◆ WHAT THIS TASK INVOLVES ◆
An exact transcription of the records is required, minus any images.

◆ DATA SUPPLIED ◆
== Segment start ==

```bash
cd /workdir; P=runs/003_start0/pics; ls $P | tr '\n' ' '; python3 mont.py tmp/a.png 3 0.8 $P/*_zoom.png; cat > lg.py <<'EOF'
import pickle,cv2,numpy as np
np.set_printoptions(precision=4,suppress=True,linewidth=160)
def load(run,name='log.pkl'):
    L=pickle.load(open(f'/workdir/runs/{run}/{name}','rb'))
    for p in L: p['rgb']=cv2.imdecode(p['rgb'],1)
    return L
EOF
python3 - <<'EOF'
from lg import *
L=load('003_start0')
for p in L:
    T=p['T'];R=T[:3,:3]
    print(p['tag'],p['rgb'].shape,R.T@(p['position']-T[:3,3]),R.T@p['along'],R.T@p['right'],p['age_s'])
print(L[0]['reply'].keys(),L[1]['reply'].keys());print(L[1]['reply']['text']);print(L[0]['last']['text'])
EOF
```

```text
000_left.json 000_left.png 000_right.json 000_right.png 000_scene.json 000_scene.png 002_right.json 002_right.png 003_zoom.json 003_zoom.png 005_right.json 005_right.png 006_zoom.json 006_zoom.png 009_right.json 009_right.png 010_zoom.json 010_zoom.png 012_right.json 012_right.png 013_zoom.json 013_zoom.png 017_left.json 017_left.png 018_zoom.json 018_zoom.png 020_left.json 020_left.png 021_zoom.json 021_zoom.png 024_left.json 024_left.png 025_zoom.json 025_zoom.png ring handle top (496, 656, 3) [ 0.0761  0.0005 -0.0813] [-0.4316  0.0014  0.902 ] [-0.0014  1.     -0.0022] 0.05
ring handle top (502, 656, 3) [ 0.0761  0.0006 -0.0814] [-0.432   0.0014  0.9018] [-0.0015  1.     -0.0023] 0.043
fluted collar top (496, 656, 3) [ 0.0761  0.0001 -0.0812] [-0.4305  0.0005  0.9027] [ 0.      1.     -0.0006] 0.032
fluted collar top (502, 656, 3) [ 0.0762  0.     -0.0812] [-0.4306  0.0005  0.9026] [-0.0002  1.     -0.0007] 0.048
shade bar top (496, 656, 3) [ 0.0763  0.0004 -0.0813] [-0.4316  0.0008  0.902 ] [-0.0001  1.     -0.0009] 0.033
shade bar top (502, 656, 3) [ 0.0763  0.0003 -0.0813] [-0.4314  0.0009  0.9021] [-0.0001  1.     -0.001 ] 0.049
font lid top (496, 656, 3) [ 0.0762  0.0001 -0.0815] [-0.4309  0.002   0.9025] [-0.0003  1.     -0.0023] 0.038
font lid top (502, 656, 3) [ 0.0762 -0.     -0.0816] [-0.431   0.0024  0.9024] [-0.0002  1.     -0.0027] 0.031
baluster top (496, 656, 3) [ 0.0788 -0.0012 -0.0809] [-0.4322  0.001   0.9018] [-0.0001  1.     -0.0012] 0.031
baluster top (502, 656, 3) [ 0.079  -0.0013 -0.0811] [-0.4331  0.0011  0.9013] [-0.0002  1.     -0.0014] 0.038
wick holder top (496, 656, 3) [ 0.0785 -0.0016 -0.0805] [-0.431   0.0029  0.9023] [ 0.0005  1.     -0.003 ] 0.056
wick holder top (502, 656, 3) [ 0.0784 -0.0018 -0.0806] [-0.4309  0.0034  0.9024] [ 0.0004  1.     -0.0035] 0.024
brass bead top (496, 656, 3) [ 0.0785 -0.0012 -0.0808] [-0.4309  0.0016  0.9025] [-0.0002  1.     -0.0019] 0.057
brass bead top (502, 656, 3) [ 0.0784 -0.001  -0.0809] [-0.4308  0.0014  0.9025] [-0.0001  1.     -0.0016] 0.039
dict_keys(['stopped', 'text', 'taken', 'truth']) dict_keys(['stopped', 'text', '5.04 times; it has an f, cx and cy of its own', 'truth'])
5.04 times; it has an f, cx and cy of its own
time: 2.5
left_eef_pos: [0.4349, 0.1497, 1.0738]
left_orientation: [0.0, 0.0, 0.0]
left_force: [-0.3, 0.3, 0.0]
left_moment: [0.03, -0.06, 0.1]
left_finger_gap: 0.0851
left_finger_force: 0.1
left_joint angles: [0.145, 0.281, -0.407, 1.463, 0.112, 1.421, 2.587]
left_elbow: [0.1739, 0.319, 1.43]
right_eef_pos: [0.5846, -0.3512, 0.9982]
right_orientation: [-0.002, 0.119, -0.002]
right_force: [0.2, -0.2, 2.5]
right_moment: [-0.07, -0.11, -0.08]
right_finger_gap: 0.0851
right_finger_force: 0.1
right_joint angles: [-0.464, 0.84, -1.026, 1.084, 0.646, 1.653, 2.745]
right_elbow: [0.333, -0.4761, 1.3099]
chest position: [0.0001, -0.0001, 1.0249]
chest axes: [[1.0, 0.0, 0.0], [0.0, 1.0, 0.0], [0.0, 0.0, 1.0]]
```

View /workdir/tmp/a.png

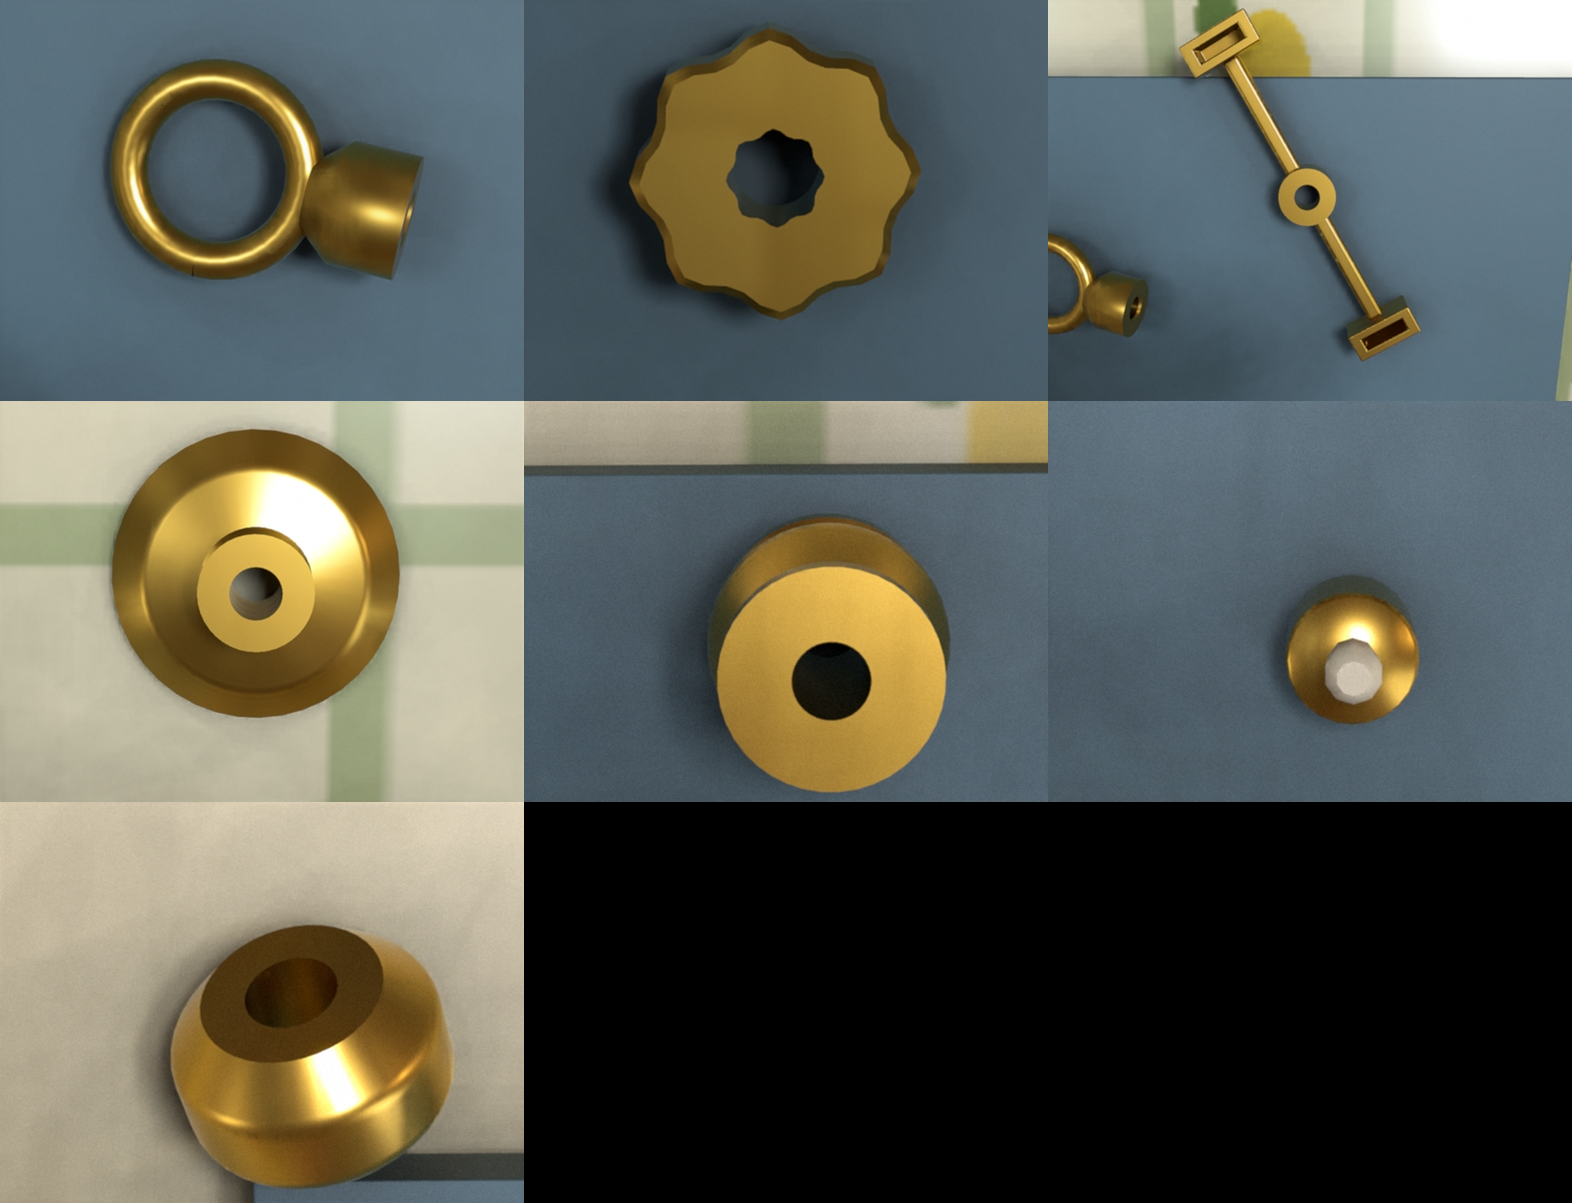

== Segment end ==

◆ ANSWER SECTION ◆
```bash
cd /workdir; P=runs/003_start0/pics; ls $P | tr '\n' ' '; python3 mont.py tmp/a.png 3 0.8 $P/*_zoom.png; cat > lg.py <<'EOF'
import pickle,cv2,numpy as np
np.set_printoptions(precision=4,suppress=True,linewidth=160)
def load(run,name='log.pkl'):
    L=pickle.load(open(f'/workdir/runs/{run}/{name}','rb'))
    for p in L: p['rgb']=cv2.imdecode(p['rgb'],1)
    return L
EOF
python3 - <<'EOF'
from lg import *
L=load('003_start0')
for p in L:
    T=p['T'];R=T[:3,:3]
    print(p['tag'],p['rgb'].shape,R.T@(p['position']-T[:3,3]),R.T@p['along'],R.T@p['right'],p['age_s'])
print(L[0]['reply'].keys(),L[1]['reply'].keys());print(L[1]['reply']['text']);print(L[0]['last']['text'])
EOF
```

```text
000_left.json 000_left.png 000_right.json 000_right.png 000_scene.json 000_scene.png 002_right.json 002_right.png 003_zoom.json 003_zoom.png 005_right.json 005_right.png 006_zoom.json 006_zoom.png 009_right.json 009_right.png 010_zoom.json 010_zoom.png 012_right.json 012_right.png 013_zoom.json 013_zoom.png 017_left.json 017_left.png 018_zoom.json 018_zoom.png 020_left.json 020_left.png 021_zoom.json 021_zoom.png 024_left.json 024_left.png 025_zoom.json 025_zoom.png ring handle top (496, 656, 3) [ 0.0761  0.0005 -0.0813] [-0.4316  0.0014  0.902 ] [-0.0014  1.     -0.0022] 0.05
ring handle top (502, 656, 3) [ 0.0761  0.0006 -0.0814] [-0.432   0.0014  0.9018] [-0.0015  1.     -0.0023] 0.043
fluted collar top (496, 656, 3) [ 0.0761  0.0001 -0.0812] [-0.4305  0.0005  0.9027] [ 0.      1.     -0.0006] 0.032
fluted collar top (502, 656, 3) [ 0.0762  0.     -0.0812] [-0.4306  0.0005  0.9026] [-0.0002  1.     -0.0007] 0.048
shade bar top (496, 656, 3) [ 0.0763  0.0004 -0.0813] [-0.4316  0.0008  0.902 ] [-0.0001  1.     -0.0009] 0.033
shade bar top (502, 656, 3) [ 0.0763  0.0003 -0.0813] [-0.4314  0.0009  0.9021] [-0.0001  1.     -0.001 ] 0.049
font lid top (496, 656, 3) [ 0.0762  0.0001 -0.0815] [-0.4309  0.002   0.9025] [-0.0003  1.     -0.0023] 0.038
font lid top (502, 656, 3) [ 0.0762 -0.     -0.0816] [-0.431   0.0024  0.9024] [-0.0002  1.     -0.0027] 0.031
baluster top (496, 656, 3) [ 0.0788 -0.0012 -0.0809] [-0.4322  0.001   0.9018] [-0.0001  1.     -0.0012] 0.031
baluster top (502, 656, 3) [ 0.079  -0.0013 -0.0811] [-0.4331  0.0011  0.9013] [-0.0002  1.     -0.0014] 0.038
wick holder top (496, 656, 3) [ 0.0785 -0.0016 -0.0805] [-0.431   0.0029  0.9023] [ 0.0005  1.     -0.003 ] 0.056
wick holder top (502, 656, 3) [ 0.0784 -0.0018 -0.0806] [-0.4309  0.0034  0.9024] [ 0.0004  1.     -0.0035] 0.024
brass bead top (496, 656, 3) [ 0.0785 -0.0012 -0.0808] [-0.4309  0.0016  0.9025] [-0.0002  1.     -0.0019] 0.057
brass bead top (502, 656, 3) [ 0.0784 -0.001  -0.0809] [-0.4308  0.0014  0.9025] [-0.0001  1.     -0.0016] 0.039
dict_keys(['stopped', 'text', 'taken', 'truth']) dict_keys(['stopped', 'text', '5.04 times; it has an f, cx and cy of its own', 'truth'])
5.04 times; it has an f, cx and cy of its own
time: 2.5
left_eef_pos: [0.4349, 0.1497, 1.0738]
left_orientation: [0.0, 0.0, 0.0]
left_force: [-0.3, 0.3, 0.0]
left_moment: [0.03, -0.06, 0.1]
left_finger_gap: 0.0851
left_finger_force: 0.1
left_joint angles: [0.145, 0.281, -0.407, 1.463, 0.112, 1.421, 2.587]
left_elbow: [0.1739, 0.319, 1.43]
right_eef_pos: [0.5846, -0.3512, 0.9982]
right_orientation: [-0.002, 0.119, -0.002]
right_force: [0.2, -0.2, 2.5]
right_moment: [-0.07, -0.11, -0.08]
right_finger_gap: 0.0851
right_finger_force: 0.1
right_joint angles: [-0.464, 0.84, -1.026, 1.084, 0.646, 1.653, 2.745]
right_elbow: [0.333, -0.4761, 1.3099]
chest position: [0.0001, -0.0001, 1.0249]
chest axes: [[1.0, 0.0, 0.0], [0.0, 1.0, 0.0], [0.0, 0.0, 1.0]]
```

View /workdir/tmp/a.png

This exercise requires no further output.